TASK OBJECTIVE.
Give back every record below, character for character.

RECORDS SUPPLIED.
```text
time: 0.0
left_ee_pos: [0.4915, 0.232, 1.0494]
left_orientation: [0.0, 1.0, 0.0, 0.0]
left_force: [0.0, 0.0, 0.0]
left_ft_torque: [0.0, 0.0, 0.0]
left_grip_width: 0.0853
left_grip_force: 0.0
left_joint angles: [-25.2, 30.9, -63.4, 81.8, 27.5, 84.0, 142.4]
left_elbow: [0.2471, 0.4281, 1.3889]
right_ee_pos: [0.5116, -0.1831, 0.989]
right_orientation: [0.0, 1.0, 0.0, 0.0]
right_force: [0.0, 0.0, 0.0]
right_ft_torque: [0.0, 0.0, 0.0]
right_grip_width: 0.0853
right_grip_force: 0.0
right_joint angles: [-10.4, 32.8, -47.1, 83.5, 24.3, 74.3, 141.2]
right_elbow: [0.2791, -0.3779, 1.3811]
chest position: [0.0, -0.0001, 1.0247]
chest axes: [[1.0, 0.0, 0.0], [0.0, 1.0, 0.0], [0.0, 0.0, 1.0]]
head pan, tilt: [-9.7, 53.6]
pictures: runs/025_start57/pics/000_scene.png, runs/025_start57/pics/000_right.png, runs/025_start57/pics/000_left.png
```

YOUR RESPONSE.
```text
time: 0.0
left_ee_pos: [0.4915, 0.232, 1.0494]
left_orientation: [0.0, 1.0, 0.0, 0.0]
left_force: [0.0, 0.0, 0.0]
left_ft_torque: [0.0, 0.0, 0.0]
left_grip_width: 0.0853
left_grip_force: 0.0
left_joint angles: [-25.2, 30.9, -63.4, 81.8, 27.5, 84.0, 142.4]
left_elbow: [0.2471, 0.4281, 1.3889]
right_ee_pos: [0.5116, -0.1831, 0.989]
right_orientation: [0.0, 1.0, 0.0, 0.0]
right_force: [0.0, 0.0, 0.0]
right_ft_torque: [0.0, 0.0, 0.0]
right_grip_width: 0.0853
right_grip_force: 0.0
right_joint angles: [-10.4, 32.8, -47.1, 83.5, 24.3, 74.3, 141.2]
right_elbow: [0.2791, -0.3779, 1.3811]
chest position: [0.0, -0.0001, 1.0247]
chest axes: [[1.0, 0.0, 0.0], [0.0, 1.0, 0.0], [0.0, 0.0, 1.0]]
head pan, tilt: [-9.7, 53.6]
pictures: runs/025_start57/pics/000_scene.png, runs/025_start57/pics/000_right.png, runs/025_start57/pics/000_left.png
```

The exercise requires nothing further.